Projectos ficam parados
No Centro Hospitalar Universitário de São João (CHUSJ) foi assinado, em Outubro de 2019, um “compromisso institucional” que já prevê o acesso dos estudantes de Medicina a registos clínicos, numa iniciativa subscrita pela Ordem dos Médicos e pela SPMS (Serviços Partilhados do Ministério da Saúde), que desenvolveu o SClínico, o software que agrega os dados dos doentes. O objectivo então enunciado era regular o acesso a registos clínicos por parte dos estudantes dos anos mais avançados do curso, vinculando-os ao referido dever de sigilo. O mesmo aconteceu, de resto, e em Dezembro do mesmo ano, na Faculdade de Ciências da Saúde da Universidade da Beira Interior (UBI).
Questionados pelo PÚBLICO, os responsáveis do CHUSJ negam, porém, terem incorrido nalguma ilegalidade, na medida em que nenhum estudante pôde ainda aceder a dados clínicos de “doentes reais”. “Não existem acessos de estudantes ao SClínico no CHUSJ”, asseguram, explicando que tal não ocorreu por faltar na ferramenta criada pela SPMS uma “peça” para gestão do consentimento do utente. De resto, nem a possibilidade de acesso por parte dos estudantes a um SClínico “formativo”, com dados de doentes fictícios, avançou ainda, segundo os responsáveis daquele centro hospitalar universitário.

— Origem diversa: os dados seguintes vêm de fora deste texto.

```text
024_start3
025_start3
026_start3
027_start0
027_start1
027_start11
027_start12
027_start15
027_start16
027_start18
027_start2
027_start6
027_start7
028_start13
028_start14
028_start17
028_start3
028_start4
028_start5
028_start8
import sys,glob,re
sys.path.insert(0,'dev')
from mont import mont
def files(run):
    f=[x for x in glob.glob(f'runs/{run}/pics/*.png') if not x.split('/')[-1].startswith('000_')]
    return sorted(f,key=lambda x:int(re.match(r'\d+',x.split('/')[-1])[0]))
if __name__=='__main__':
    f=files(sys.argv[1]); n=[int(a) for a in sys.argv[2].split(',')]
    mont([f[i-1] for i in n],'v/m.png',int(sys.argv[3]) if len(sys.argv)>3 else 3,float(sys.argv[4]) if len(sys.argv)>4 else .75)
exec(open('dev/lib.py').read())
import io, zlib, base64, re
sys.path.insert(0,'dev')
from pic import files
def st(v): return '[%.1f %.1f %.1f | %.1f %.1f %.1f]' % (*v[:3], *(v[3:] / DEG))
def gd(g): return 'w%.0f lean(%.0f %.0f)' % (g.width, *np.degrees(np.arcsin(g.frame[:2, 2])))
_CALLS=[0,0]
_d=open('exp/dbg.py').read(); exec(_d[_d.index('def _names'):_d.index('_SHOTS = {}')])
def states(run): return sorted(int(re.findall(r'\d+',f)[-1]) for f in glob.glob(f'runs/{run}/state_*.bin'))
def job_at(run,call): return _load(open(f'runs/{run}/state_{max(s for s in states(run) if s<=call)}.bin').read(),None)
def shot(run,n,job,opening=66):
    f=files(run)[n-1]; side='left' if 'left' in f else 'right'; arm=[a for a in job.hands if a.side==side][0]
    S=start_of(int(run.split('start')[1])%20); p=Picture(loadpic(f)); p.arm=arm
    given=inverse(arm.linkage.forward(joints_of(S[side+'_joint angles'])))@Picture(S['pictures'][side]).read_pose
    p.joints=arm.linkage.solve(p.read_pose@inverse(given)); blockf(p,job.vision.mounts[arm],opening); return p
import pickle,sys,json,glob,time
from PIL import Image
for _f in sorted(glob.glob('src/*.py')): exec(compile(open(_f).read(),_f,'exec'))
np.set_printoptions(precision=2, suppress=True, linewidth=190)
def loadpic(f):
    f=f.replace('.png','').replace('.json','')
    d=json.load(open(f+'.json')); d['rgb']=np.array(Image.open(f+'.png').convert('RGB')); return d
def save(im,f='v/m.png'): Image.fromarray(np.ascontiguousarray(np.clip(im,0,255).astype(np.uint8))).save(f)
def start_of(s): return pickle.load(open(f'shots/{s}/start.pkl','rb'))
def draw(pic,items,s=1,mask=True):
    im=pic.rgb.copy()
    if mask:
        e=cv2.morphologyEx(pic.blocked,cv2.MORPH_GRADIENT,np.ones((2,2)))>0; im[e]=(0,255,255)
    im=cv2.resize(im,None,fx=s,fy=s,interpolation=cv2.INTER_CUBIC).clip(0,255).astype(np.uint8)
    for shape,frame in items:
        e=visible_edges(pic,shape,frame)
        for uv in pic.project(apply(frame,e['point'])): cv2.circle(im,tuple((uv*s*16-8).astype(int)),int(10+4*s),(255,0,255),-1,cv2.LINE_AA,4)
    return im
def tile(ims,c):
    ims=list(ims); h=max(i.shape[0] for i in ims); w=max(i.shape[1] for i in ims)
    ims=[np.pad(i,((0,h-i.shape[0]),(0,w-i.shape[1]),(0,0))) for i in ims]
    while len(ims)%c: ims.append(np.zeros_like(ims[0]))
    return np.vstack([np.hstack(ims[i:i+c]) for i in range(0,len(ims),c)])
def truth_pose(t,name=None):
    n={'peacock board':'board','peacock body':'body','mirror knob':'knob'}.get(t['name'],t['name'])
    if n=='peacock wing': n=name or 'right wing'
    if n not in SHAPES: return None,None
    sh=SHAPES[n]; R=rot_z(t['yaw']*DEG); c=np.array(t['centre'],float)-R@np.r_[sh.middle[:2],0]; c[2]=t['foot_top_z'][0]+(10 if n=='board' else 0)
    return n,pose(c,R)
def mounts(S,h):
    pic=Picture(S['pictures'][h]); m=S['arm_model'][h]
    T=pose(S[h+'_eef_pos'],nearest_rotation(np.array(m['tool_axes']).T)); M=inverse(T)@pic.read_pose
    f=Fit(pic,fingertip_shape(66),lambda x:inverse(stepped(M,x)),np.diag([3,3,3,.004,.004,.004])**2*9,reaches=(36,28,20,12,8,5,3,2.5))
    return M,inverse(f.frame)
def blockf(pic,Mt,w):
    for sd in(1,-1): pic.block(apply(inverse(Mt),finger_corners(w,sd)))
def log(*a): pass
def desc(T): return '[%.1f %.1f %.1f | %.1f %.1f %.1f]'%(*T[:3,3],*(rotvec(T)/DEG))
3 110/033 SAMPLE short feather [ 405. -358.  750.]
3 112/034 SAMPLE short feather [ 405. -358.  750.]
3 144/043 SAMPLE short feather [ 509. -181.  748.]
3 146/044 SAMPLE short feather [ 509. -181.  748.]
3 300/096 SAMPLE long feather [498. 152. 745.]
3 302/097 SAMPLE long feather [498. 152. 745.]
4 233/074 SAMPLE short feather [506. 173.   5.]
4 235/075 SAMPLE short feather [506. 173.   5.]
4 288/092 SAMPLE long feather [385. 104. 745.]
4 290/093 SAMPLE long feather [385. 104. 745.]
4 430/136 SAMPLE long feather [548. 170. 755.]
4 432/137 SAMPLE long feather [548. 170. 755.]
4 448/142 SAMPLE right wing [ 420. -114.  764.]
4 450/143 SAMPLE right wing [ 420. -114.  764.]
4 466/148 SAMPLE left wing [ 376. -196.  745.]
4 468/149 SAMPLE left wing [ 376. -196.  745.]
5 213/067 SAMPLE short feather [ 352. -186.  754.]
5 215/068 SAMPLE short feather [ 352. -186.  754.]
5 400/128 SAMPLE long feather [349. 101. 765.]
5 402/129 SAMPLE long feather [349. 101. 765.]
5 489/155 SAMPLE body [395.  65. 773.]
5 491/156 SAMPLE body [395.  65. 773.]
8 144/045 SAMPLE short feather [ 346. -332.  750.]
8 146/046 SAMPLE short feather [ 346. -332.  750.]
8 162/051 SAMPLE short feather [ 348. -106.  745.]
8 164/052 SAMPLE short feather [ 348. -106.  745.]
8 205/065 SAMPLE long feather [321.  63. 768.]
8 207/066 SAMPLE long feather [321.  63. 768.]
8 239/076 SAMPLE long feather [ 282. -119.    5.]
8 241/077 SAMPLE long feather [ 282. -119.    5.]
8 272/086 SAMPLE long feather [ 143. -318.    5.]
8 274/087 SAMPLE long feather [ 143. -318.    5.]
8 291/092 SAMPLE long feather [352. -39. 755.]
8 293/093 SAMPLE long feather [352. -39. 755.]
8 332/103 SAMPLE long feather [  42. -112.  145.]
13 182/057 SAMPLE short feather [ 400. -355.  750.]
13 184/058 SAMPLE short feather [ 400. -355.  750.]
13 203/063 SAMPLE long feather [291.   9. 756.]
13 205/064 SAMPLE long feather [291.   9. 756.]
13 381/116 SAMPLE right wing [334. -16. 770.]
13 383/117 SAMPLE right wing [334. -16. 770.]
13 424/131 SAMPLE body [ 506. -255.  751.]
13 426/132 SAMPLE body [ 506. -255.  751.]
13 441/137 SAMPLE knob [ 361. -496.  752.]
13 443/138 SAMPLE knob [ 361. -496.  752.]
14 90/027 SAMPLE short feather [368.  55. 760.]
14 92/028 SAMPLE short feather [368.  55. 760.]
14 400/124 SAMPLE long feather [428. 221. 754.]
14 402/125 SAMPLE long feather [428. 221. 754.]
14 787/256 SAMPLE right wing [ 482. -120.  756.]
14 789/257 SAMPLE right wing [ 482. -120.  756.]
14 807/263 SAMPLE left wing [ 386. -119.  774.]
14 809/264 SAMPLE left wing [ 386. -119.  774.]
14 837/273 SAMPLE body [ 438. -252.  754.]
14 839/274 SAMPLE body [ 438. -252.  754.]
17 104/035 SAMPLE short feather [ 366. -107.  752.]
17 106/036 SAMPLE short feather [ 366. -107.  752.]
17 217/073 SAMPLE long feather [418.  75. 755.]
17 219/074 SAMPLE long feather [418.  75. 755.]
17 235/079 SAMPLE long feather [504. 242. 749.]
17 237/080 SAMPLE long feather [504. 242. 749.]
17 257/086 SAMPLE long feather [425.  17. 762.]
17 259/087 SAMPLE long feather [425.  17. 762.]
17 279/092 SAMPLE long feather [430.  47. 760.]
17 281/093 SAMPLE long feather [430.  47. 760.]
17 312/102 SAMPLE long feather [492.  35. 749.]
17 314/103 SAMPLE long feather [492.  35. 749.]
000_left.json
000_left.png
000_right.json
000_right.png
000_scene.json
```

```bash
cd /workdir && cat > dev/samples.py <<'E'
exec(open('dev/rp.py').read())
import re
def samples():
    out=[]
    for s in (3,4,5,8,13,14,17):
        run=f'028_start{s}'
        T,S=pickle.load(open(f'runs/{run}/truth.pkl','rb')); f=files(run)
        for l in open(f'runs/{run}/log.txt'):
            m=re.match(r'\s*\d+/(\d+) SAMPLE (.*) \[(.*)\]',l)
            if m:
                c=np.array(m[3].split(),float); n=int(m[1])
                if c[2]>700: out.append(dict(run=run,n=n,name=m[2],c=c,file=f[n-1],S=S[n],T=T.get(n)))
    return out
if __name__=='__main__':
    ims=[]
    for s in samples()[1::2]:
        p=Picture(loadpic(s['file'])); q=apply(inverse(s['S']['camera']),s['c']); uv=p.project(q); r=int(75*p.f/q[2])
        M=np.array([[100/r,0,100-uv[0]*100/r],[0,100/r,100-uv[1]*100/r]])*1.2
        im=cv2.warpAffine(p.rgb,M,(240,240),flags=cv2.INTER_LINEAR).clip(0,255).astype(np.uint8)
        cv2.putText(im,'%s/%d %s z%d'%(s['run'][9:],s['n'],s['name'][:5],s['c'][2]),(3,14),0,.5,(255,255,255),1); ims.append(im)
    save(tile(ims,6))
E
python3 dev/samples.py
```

Face aos entraves levantados pela CNPD, os responsáveis pelas escolas médicas vão reunir nos próximos dias para tentarem concertar “uma posição conjunta”, conforme adianta Henrique Cyrne de Carvalho, também presidente do Instituto de Ciências Biomédicas Abel Salazar (ICBAS), para quem a proposta que estava em cima da mesa é “mais transparente e fiável” do que o que se passa actualmente nos hospitais universitários: “Quando os processos estavam em papel, os estudantes podiam ir à sala de enfermagem ou dos médicos e consultar os ficheiros de cada doente. Quando os processos passaram a ser electrónicos, o acesso passou a fazer-se com recurso à password do assistente ou do docente, com a devida autorização da comissão de ética, porque os estudantes fazem cada vez mais investigação clínica e têm a sua tese de mestrado para apresentar no fim, para a conclusão do mestrado integrado de Medicina”, descreve, dizendo-se seguro de que “o acesso com um perfil específico de estudante, além de mais transparente e seguro, serviria já como treino da responsabilidade que irão assumir uma vez formados”.